Bashar ki pake indra. Bashirah artinya hati kecil (pandangan hati). Jadi nuwun sewu, saya lebih kasar daripada Cak Nun, saya takut ulama akan ditinggalkan umatnya. Sekarang banyak sekali Imam Al-Jaibi (dalam Bahasa Arab, al-jaibi=kantong). Jadi Hadratussyaikh Al-Jaibi itu yang penting berapa yang didapat, bukan soal mazhab atau dalil.”

“Kemudian krisis kepercayaan. Sekarang susah sekali cari orang yang bisa dipercaya, termasuk saya. Saya tidak mengkritik perayaan Idul Fithri secara seremonial, maaf-memaafkan, tapi apakah kita memang sudah saling memaafkan, antara guru – murid, orang tua – anak, atasan – bawahan, dan seterusnya.”

“Kalau dalam sepak bola, tendangan Anda nggak masuk-masuk, yang perlu diperbaiki itu tendangannya atau gawangnya yang digeser? Seharusnya kan yang pertama, tapi sekarang ini yang sering kita lakukan justru malah menggeser gawangnya.”

“Bagi kita, nggak ada yang tinggi selain Allah. Di atas kita hanya Allah, di bawah kita hanya Bumi.”
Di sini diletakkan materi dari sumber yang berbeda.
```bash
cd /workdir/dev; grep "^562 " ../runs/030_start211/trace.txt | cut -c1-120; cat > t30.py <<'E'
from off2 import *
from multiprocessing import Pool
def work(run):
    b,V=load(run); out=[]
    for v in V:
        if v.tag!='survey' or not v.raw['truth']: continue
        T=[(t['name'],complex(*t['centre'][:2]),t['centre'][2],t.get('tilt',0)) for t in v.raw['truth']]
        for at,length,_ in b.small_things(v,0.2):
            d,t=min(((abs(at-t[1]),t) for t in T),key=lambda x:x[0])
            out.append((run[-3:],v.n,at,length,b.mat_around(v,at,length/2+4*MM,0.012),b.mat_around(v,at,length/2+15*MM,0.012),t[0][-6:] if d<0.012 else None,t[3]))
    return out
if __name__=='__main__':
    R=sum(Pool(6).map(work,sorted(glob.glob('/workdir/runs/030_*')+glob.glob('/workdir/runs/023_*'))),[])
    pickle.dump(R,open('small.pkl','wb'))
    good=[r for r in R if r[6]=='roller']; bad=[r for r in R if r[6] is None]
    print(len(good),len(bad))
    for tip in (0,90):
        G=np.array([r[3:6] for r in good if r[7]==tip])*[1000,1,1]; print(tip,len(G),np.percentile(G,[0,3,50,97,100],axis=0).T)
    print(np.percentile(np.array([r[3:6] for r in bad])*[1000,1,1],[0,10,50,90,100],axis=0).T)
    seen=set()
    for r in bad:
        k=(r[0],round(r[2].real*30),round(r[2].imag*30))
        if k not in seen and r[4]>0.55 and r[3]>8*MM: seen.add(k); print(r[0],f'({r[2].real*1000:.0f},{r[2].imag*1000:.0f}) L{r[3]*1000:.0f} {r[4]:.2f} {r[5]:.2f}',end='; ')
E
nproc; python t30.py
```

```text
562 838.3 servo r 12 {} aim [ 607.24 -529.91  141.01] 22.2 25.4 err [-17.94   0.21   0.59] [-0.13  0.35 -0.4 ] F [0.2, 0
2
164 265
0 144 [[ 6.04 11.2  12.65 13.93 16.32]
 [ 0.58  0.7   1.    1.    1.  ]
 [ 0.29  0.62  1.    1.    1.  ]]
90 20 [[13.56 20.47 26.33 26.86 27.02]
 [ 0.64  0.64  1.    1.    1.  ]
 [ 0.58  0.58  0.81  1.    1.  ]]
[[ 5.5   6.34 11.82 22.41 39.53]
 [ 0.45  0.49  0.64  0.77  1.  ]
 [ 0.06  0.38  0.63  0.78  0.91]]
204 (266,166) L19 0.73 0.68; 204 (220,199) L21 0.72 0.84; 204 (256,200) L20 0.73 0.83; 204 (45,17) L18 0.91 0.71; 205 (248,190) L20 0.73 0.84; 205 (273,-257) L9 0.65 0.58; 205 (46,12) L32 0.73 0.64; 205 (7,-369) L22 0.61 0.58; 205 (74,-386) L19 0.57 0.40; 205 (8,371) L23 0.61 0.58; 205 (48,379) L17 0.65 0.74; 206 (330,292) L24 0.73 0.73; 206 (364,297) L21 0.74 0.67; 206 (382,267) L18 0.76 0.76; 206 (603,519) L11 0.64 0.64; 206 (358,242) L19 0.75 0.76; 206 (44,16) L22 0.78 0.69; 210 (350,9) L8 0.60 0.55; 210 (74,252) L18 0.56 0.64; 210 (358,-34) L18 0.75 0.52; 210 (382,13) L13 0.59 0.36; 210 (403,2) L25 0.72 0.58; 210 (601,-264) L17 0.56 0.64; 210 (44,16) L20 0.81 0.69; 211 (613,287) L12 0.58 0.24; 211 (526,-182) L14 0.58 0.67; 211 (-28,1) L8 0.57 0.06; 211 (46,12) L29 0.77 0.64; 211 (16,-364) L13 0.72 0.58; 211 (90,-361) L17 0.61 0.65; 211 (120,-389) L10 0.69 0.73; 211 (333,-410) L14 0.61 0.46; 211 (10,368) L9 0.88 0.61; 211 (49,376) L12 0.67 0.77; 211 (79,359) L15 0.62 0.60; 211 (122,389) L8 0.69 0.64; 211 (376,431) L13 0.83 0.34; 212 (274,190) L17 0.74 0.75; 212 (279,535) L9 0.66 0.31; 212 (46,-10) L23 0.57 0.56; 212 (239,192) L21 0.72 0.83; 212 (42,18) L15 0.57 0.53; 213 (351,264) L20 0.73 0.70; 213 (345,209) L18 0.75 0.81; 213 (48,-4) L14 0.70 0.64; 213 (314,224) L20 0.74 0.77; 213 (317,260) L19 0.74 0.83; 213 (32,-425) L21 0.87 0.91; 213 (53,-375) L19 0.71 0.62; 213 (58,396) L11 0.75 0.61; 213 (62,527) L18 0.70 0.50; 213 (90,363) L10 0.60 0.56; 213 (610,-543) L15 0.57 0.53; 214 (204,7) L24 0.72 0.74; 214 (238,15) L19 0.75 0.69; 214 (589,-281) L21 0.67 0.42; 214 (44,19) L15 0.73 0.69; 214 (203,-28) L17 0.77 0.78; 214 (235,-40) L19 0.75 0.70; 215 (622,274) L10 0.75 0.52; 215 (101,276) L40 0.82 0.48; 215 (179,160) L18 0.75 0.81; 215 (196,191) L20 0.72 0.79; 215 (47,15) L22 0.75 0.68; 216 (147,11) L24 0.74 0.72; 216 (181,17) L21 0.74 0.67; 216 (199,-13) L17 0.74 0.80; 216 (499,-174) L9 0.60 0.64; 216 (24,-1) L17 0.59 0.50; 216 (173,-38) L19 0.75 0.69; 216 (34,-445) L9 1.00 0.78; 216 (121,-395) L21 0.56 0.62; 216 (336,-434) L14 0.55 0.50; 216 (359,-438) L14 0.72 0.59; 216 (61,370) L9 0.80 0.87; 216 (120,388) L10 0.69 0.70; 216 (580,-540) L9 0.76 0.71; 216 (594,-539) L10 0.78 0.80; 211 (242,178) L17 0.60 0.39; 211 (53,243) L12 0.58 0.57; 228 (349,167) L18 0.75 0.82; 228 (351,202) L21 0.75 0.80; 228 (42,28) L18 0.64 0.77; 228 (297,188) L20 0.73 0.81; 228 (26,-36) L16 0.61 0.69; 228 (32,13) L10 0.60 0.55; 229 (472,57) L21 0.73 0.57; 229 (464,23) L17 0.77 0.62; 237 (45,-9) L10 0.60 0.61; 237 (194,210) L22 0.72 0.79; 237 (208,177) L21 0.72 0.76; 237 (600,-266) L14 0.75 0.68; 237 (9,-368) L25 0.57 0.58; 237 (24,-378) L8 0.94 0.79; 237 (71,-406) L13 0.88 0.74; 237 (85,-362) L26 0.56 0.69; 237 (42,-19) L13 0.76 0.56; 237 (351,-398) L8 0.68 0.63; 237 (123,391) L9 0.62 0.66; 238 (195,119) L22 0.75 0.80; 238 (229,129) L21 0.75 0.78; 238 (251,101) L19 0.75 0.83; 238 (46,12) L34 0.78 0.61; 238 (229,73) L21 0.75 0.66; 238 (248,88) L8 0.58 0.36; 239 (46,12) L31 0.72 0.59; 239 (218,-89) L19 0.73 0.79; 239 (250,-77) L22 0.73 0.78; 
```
“Di Gontor ada jargon yang sangat indah untuk kita pelajari : ‘Berbudi tinggi, berbadan sehat, berpengetahuan luas, berpikiran bebas. Jadi begitu urutannya. Jangan bebaskan pikiranmu nek kamu belum berbudi, nek kamu nggak cukup sehat,” ujar Cak Nun menutup Kenduri Cinta edisi September ini. Kemudian semua jamaah berdiri, berdoa bersama dengan dipimpin oleh Kiai Hasan Sahal.